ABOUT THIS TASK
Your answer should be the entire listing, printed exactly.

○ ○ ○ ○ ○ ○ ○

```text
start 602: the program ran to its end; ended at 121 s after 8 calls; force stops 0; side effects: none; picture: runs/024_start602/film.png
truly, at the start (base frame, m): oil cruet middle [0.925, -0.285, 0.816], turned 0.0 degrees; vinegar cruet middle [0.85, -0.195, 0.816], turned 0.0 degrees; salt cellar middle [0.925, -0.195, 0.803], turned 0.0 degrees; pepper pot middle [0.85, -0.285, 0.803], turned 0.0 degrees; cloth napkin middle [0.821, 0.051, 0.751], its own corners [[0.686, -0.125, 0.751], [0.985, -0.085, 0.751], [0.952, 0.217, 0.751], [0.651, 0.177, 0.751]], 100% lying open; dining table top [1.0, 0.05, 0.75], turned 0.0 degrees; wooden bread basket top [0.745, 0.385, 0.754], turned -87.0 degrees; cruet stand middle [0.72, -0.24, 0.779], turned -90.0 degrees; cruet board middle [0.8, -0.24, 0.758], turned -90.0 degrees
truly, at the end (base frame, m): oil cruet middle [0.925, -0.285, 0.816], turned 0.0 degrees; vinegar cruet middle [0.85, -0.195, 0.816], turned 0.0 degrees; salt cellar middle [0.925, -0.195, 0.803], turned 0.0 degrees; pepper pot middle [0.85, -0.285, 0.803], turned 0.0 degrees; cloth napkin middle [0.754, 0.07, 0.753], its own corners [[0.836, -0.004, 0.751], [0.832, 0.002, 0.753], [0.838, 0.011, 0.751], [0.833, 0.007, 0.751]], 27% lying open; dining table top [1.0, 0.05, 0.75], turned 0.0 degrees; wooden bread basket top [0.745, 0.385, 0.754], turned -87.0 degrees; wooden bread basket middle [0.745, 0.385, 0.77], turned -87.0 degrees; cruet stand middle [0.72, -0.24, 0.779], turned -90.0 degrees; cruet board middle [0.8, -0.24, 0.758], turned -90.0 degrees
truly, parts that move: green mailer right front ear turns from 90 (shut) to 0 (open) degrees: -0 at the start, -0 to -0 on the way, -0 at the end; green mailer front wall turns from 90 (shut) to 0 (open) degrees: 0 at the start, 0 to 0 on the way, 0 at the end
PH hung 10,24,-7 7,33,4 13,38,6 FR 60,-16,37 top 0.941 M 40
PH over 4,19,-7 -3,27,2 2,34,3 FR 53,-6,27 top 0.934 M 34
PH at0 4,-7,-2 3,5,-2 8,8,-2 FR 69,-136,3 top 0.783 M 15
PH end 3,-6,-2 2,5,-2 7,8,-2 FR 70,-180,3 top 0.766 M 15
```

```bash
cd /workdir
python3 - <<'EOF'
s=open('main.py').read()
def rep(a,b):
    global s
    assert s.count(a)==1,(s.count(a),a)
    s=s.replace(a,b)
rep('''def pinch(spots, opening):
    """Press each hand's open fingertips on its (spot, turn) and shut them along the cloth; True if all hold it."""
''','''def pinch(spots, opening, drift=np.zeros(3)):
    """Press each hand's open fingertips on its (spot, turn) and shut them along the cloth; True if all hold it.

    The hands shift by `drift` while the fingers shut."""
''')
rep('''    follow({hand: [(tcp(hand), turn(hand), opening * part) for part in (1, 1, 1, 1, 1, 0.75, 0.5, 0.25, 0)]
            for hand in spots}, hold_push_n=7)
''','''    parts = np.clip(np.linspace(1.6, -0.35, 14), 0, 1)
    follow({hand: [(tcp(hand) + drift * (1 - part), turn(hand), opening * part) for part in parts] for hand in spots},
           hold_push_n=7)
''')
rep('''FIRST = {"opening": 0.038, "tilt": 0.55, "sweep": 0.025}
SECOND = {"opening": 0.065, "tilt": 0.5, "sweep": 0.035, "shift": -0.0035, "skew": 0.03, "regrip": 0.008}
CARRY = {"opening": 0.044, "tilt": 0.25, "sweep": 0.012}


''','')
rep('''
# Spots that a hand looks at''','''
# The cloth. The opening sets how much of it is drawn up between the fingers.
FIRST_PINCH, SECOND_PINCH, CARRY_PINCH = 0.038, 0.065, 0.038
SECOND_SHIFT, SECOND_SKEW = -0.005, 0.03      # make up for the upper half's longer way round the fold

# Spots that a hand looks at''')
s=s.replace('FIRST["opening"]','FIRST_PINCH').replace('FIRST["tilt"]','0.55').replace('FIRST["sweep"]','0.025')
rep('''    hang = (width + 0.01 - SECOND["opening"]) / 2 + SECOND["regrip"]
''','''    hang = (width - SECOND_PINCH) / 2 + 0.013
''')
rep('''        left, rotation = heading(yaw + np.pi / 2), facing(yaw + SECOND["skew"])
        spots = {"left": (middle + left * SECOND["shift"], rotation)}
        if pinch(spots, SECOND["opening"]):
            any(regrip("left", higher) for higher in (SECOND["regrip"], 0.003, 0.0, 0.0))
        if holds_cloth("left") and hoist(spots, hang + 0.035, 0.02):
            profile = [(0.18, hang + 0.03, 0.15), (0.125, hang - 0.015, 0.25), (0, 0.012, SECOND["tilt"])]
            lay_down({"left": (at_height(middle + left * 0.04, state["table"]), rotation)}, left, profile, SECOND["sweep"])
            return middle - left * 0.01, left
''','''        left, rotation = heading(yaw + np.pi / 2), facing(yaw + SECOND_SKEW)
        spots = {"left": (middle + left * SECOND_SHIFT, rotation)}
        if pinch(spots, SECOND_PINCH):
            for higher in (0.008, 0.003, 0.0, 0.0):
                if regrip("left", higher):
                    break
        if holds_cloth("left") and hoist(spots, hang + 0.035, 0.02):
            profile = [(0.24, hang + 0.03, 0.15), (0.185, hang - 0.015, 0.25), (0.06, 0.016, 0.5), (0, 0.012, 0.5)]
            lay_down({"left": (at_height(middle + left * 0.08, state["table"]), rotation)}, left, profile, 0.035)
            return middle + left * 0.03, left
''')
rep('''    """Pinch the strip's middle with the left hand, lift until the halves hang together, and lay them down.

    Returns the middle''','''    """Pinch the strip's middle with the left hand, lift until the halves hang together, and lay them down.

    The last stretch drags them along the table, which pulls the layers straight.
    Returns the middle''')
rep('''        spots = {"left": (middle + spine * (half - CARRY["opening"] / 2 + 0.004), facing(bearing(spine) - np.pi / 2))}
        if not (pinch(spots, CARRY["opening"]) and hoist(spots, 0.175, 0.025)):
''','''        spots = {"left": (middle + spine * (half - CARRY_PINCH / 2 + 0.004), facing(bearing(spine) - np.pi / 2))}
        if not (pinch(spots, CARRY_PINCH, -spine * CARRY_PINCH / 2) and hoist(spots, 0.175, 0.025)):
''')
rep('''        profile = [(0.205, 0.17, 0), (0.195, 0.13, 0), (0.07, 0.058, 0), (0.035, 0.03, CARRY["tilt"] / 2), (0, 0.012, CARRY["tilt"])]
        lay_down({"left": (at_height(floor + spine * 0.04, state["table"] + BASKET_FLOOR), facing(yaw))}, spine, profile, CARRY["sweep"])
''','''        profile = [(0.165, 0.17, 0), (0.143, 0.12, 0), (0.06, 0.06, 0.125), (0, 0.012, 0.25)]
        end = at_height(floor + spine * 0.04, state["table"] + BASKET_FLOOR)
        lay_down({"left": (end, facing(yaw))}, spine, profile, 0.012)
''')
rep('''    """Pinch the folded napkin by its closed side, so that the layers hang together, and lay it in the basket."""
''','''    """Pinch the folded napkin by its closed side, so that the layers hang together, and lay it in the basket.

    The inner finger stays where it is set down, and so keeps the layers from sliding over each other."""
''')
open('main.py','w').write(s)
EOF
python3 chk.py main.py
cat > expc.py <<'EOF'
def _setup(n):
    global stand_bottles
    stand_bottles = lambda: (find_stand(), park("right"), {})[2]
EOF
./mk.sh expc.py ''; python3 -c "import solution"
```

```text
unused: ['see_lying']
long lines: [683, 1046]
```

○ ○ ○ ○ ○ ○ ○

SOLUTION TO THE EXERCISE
```text
start 602: the program ran to its end; ended at 121 s after 8 calls; force stops 0; side effects: none; picture: runs/024_start602/film.png
truly, at the start (base frame, m): oil cruet middle [0.925, -0.285, 0.816], turned 0.0 degrees; vinegar cruet middle [0.85, -0.195, 0.816], turned 0.0 degrees; salt cellar middle [0.925, -0.195, 0.803], turned 0.0 degrees; pepper pot middle [0.85, -0.285, 0.803], turned 0.0 degrees; cloth napkin middle [0.821, 0.051, 0.751], its own corners [[0.686, -0.125, 0.751], [0.985, -0.085, 0.751], [0.952, 0.217, 0.751], [0.651, 0.177, 0.751]], 100% lying open; dining table top [1.0, 0.05, 0.75], turned 0.0 degrees; wooden bread basket top [0.745, 0.385, 0.754], turned -87.0 degrees; cruet stand middle [0.72, -0.24, 0.779], turned -90.0 degrees; cruet board middle [0.8, -0.24, 0.758], turned -90.0 degrees
truly, at the end (base frame, m): oil cruet middle [0.925, -0.285, 0.816], turned 0.0 degrees; vinegar cruet middle [0.85, -0.195, 0.816], turned 0.0 degrees; salt cellar middle [0.925, -0.195, 0.803], turned 0.0 degrees; pepper pot middle [0.85, -0.285, 0.803], turned 0.0 degrees; cloth napkin middle [0.754, 0.07, 0.753], its own corners [[0.836, -0.004, 0.751], [0.832, 0.002, 0.753], [0.838, 0.011, 0.751], [0.833, 0.007, 0.751]], 27% lying open; dining table top [1.0, 0.05, 0.75], turned 0.0 degrees; wooden bread basket top [0.745, 0.385, 0.754], turned -87.0 degrees; wooden bread basket middle [0.745, 0.385, 0.77], turned -87.0 degrees; cruet stand middle [0.72, -0.24, 0.779], turned -90.0 degrees; cruet board middle [0.8, -0.24, 0.758], turned -90.0 degrees
truly, parts that move: green mailer right front ear turns from 90 (shut) to 0 (open) degrees: -0 at the start, -0 to -0 on the way, -0 at the end; green mailer front wall turns from 90 (shut) to 0 (open) degrees: 0 at the start, 0 to 0 on the way, 0 at the end
PH hung 10,24,-7 7,33,4 13,38,6 FR 60,-16,37 top 0.941 M 40
PH over 4,19,-7 -3,27,2 2,34,3 FR 53,-6,27 top 0.934 M 34
PH at0 4,-7,-2 3,5,-2 8,8,-2 FR 69,-136,3 top 0.783 M 15
PH end 3,-6,-2 2,5,-2 7,8,-2 FR 70,-180,3 top 0.766 M 15
```

```bash
cd /workdir
python3 - <<'EOF'
s=open('main.py').read()
def rep(a,b):
    global s
    assert s.count(a)==1,(s.count(a),a)
    s=s.replace(a,b)
rep('''def pinch(spots, opening):
    """Press each hand's open fingertips on its (spot, turn) and shut them along the cloth; True if all hold it."""
''','''def pinch(spots, opening, drift=np.zeros(3)):
    """Press each hand's open fingertips on its (spot, turn) and shut them along the cloth; True if all hold it.

    The hands shift by `drift` while the fingers shut."""
''')
rep('''    follow({hand: [(tcp(hand), turn(hand), opening * part) for part in (1, 1, 1, 1, 1, 0.75, 0.5, 0.25, 0)]
            for hand in spots}, hold_push_n=7)
''','''    parts = np.clip(np.linspace(1.6, -0.35, 14), 0, 1)
    follow({hand: [(tcp(hand) + drift * (1 - part), turn(hand), opening * part) for part in parts] for hand in spots},
           hold_push_n=7)
''')
rep('''FIRST = {"opening": 0.038, "tilt": 0.55, "sweep": 0.025}
SECOND = {"opening": 0.065, "tilt": 0.5, "sweep": 0.035, "shift": -0.0035, "skew": 0.03, "regrip": 0.008}
CARRY = {"opening": 0.044, "tilt": 0.25, "sweep": 0.012}


''','')
rep('''
# Spots that a hand looks at''','''
# The cloth. The opening sets how much of it is drawn up between the fingers.
FIRST_PINCH, SECOND_PINCH, CARRY_PINCH = 0.038, 0.065, 0.038
SECOND_SHIFT, SECOND_SKEW = -0.005, 0.03      # make up for the upper half's longer way round the fold

# Spots that a hand looks at''')
s=s.replace('FIRST["opening"]','FIRST_PINCH').replace('FIRST["tilt"]','0.55').replace('FIRST["sweep"]','0.025')
rep('''    hang = (width + 0.01 - SECOND["opening"]) / 2 + SECOND["regrip"]
''','''    hang = (width - SECOND_PINCH) / 2 + 0.013
''')
rep('''        left, rotation = heading(yaw + np.pi / 2), facing(yaw + SECOND["skew"])
        spots = {"left": (middle + left * SECOND["shift"], rotation)}
        if pinch(spots, SECOND["opening"]):
            any(regrip("left", higher) for higher in (SECOND["regrip"], 0.003, 0.0, 0.0))
        if holds_cloth("left") and hoist(spots, hang + 0.035, 0.02):
            profile = [(0.18, hang + 0.03, 0.15), (0.125, hang - 0.015, 0.25), (0, 0.012, SECOND["tilt"])]
            lay_down({"left": (at_height(middle + left * 0.04, state["table"]), rotation)}, left, profile, SECOND["sweep"])
            return middle - left * 0.01, left
''','''        left, rotation = heading(yaw + np.pi / 2), facing(yaw + SECOND_SKEW)
        spots = {"left": (middle + left * SECOND_SHIFT, rotation)}
        if pinch(spots, SECOND_PINCH):
            for higher in (0.008, 0.003, 0.0, 0.0):
                if regrip("left", higher):
                    break
        if holds_cloth("left") and hoist(spots, hang + 0.035, 0.02):
            profile = [(0.24, hang + 0.03, 0.15), (0.185, hang - 0.015, 0.25), (0.06, 0.016, 0.5), (0, 0.012, 0.5)]
            lay_down({"left": (at_height(middle + left * 0.08, state["table"]), rotation)}, left, profile, 0.035)
            return middle + left * 0.03, left
''')
rep('''    """Pinch the strip's middle with the left hand, lift until the halves hang together, and lay them down.

    Returns the middle''','''    """Pinch the strip's middle with the left hand, lift until the halves hang together, and lay them down.

    The last stretch drags them along the table, which pulls the layers straight.
    Returns the middle''')
rep('''        spots = {"left": (middle + spine * (half - CARRY["opening"] / 2 + 0.004), facing(bearing(spine) - np.pi / 2))}
        if not (pinch(spots, CARRY["opening"]) and hoist(spots, 0.175, 0.025)):
''','''        spots = {"left": (middle + spine * (half - CARRY_PINCH / 2 + 0.004), facing(bearing(spine) - np.pi / 2))}
        if not (pinch(spots, CARRY_PINCH, -spine * CARRY_PINCH / 2) and hoist(spots, 0.175, 0.025)):
''')
rep('''        profile = [(0.205, 0.17, 0), (0.195, 0.13, 0), (0.07, 0.058, 0), (0.035, 0.03, CARRY["tilt"] / 2), (0, 0.012, CARRY["tilt"])]
        lay_down({"left": (at_height(floor + spine * 0.04, state["table"] + BASKET_FLOOR), facing(yaw))}, spine, profile, CARRY["sweep"])
''','''        profile = [(0.165, 0.17, 0), (0.143, 0.12, 0), (0.06, 0.06, 0.125), (0, 0.012, 0.25)]
        end = at_height(floor + spine * 0.04, state["table"] + BASKET_FLOOR)
        lay_down({"left": (end, facing(yaw))}, spine, profile, 0.012)
''')
rep('''    """Pinch the folded napkin by its closed side, so that the layers hang together, and lay it in the basket."""
''','''    """Pinch the folded napkin by its closed side, so that the layers hang together, and lay it in the basket.

    The inner finger stays where it is set down, and so keeps the layers from sliding over each other."""
''')
open('main.py','w').write(s)
EOF
python3 chk.py main.py
cat > expc.py <<'EOF'
def _setup(n):
    global stand_bottles
    stand_bottles = lambda: (find_stand(), park("right"), {})[2]
EOF
./mk.sh expc.py ''; python3 -c "import solution"
```

```text
unused: ['see_lying']
long lines: [683, 1046]
```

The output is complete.